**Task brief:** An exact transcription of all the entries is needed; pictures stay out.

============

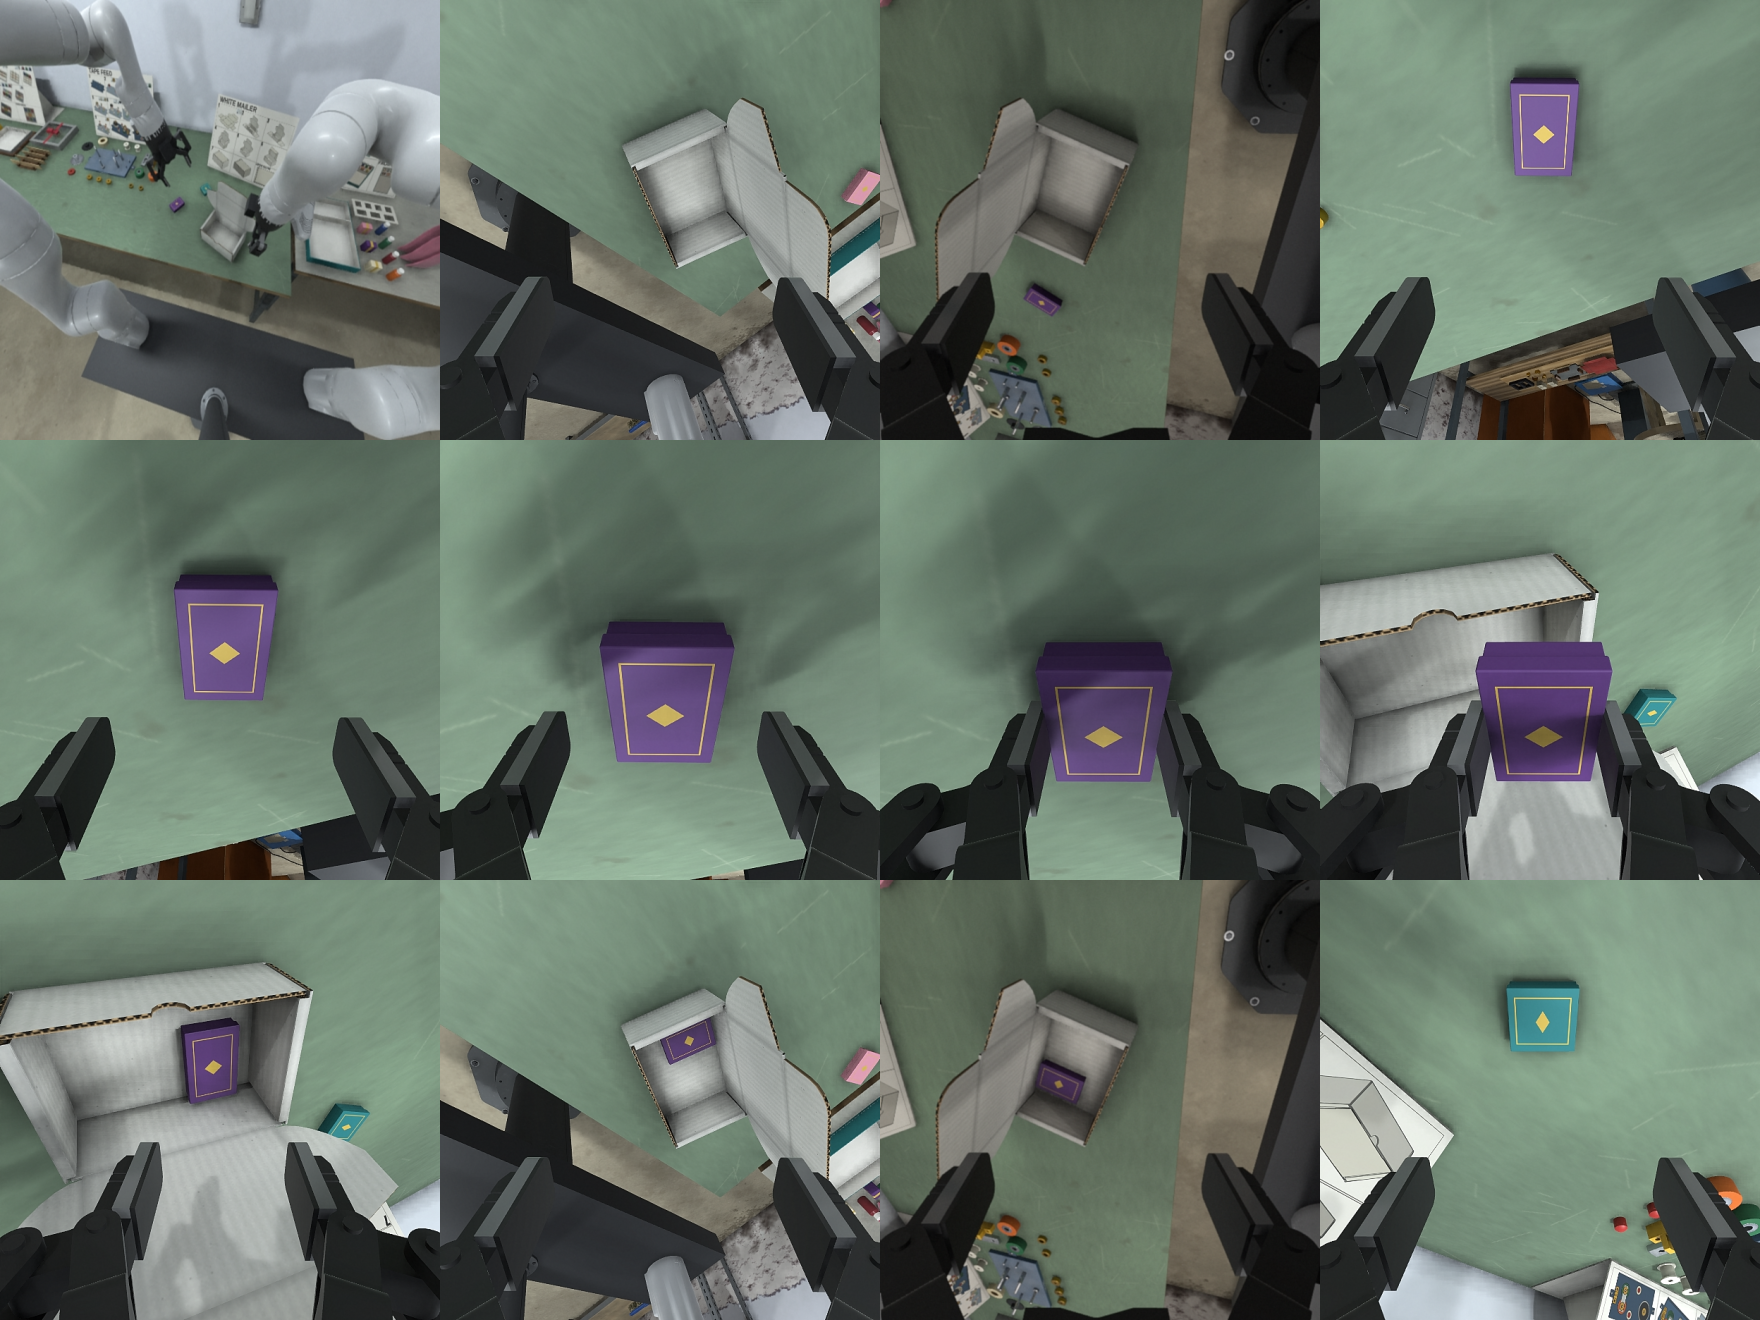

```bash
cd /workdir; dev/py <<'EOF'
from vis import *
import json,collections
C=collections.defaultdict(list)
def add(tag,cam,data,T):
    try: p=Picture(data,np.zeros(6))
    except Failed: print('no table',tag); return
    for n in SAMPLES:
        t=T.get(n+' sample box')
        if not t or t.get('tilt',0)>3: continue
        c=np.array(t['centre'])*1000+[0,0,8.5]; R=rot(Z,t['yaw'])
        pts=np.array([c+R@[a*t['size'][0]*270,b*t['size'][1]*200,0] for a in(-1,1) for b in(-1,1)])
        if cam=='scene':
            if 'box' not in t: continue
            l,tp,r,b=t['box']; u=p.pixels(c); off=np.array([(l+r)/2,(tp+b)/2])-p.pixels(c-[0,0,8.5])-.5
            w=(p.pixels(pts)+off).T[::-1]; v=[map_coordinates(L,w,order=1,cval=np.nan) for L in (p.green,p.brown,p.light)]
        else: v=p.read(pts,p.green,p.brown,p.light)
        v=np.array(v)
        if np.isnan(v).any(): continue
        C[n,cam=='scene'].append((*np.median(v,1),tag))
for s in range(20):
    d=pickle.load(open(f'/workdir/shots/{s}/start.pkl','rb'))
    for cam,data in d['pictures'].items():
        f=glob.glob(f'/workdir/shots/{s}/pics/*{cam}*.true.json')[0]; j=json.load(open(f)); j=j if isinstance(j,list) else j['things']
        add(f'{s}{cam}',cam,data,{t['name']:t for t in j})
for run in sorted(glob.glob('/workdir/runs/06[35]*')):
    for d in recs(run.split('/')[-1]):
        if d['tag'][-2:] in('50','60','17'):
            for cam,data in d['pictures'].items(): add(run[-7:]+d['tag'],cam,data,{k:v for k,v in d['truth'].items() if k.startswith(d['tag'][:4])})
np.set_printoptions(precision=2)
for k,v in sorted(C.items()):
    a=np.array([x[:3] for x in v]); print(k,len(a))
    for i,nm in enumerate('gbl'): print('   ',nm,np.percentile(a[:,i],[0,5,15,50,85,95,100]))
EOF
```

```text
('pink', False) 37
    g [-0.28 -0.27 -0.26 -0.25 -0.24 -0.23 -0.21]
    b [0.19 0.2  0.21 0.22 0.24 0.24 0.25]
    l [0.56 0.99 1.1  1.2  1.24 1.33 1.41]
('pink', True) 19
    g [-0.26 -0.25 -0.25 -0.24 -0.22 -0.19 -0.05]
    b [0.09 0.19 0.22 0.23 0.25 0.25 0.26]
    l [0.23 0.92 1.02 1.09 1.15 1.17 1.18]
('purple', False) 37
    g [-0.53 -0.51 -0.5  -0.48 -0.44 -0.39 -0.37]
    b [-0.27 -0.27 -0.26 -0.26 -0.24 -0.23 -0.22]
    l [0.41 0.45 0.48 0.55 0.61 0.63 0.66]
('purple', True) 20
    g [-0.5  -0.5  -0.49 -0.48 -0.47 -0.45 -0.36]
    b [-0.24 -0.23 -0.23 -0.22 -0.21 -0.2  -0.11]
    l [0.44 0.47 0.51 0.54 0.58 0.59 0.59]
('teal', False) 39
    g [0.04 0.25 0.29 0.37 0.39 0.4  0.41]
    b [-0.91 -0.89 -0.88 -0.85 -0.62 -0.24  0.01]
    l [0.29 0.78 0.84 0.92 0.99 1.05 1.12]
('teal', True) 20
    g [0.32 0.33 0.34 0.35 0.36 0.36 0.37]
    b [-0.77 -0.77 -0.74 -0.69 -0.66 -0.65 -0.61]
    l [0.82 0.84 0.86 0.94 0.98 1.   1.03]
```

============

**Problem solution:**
```bash
cd /workdir; dev/py <<'EOF'
from vis import *
import json,collections
C=collections.defaultdict(list)
def add(tag,cam,data,T):
    try: p=Picture(data,np.zeros(6))
    except Failed: print('no table',tag); return
    for n in SAMPLES:
        t=T.get(n+' sample box')
        if not t or t.get('tilt',0)>3: continue
        c=np.array(t['centre'])*1000+[0,0,8.5]; R=rot(Z,t['yaw'])
        pts=np.array([c+R@[a*t['size'][0]*270,b*t['size'][1]*200,0] for a in(-1,1) for b in(-1,1)])
        if cam=='scene':
            if 'box' not in t: continue
            l,tp,r,b=t['box']; u=p.pixels(c); off=np.array([(l+r)/2,(tp+b)/2])-p.pixels(c-[0,0,8.5])-.5
            w=(p.pixels(pts)+off).T[::-1]; v=[map_coordinates(L,w,order=1,cval=np.nan) for L in (p.green,p.brown,p.light)]
        else: v=p.read(pts,p.green,p.brown,p.light)
        v=np.array(v)
        if np.isnan(v).any(): continue
        C[n,cam=='scene'].append((*np.median(v,1),tag))
for s in range(20):
    d=pickle.load(open(f'/workdir/shots/{s}/start.pkl','rb'))
    for cam,data in d['pictures'].items():
        f=glob.glob(f'/workdir/shots/{s}/pics/*{cam}*.true.json')[0]; j=json.load(open(f)); j=j if isinstance(j,list) else j['things']
        add(f'{s}{cam}',cam,data,{t['name']:t for t in j})
for run in sorted(glob.glob('/workdir/runs/06[35]*')):
    for d in recs(run.split('/')[-1]):
        if d['tag'][-2:] in('50','60','17'):
            for cam,data in d['pictures'].items(): add(run[-7:]+d['tag'],cam,data,{k:v for k,v in d['truth'].items() if k.startswith(d['tag'][:4])})
np.set_printoptions(precision=2)
for k,v in sorted(C.items()):
    a=np.array([x[:3] for x in v]); print(k,len(a))
    for i,nm in enumerate('gbl'): print('   ',nm,np.percentile(a[:,i],[0,5,15,50,85,95,100]))
EOF
```

```text
('pink', False) 37
    g [-0.28 -0.27 -0.26 -0.25 -0.24 -0.23 -0.21]
    b [0.19 0.2  0.21 0.22 0.24 0.24 0.25]
    l [0.56 0.99 1.1  1.2  1.24 1.33 1.41]
('pink', True) 19
    g [-0.26 -0.25 -0.25 -0.24 -0.22 -0.19 -0.05]
    b [0.09 0.19 0.22 0.23 0.25 0.25 0.26]
    l [0.23 0.92 1.02 1.09 1.15 1.17 1.18]
('purple', False) 37
    g [-0.53 -0.51 -0.5  -0.48 -0.44 -0.39 -0.37]
    b [-0.27 -0.27 -0.26 -0.26 -0.24 -0.23 -0.22]
    l [0.41 0.45 0.48 0.55 0.61 0.63 0.66]
('purple', True) 20
    g [-0.5  -0.5  -0.49 -0.48 -0.47 -0.45 -0.36]
    b [-0.24 -0.23 -0.23 -0.22 -0.21 -0.2  -0.11]
    l [0.44 0.47 0.51 0.54 0.58 0.59 0.59]
('teal', False) 39
    g [0.04 0.25 0.29 0.37 0.39 0.4  0.41]
    b [-0.91 -0.89 -0.88 -0.85 -0.62 -0.24  0.01]
    l [0.29 0.78 0.84 0.92 0.99 1.05 1.12]
('teal', True) 20
    g [0.32 0.33 0.34 0.35 0.36 0.36 0.37]
    b [-0.77 -0.77 -0.74 -0.69 -0.66 -0.65 -0.61]
    l [0.82 0.84 0.86 0.94 0.98 1.   1.03]
```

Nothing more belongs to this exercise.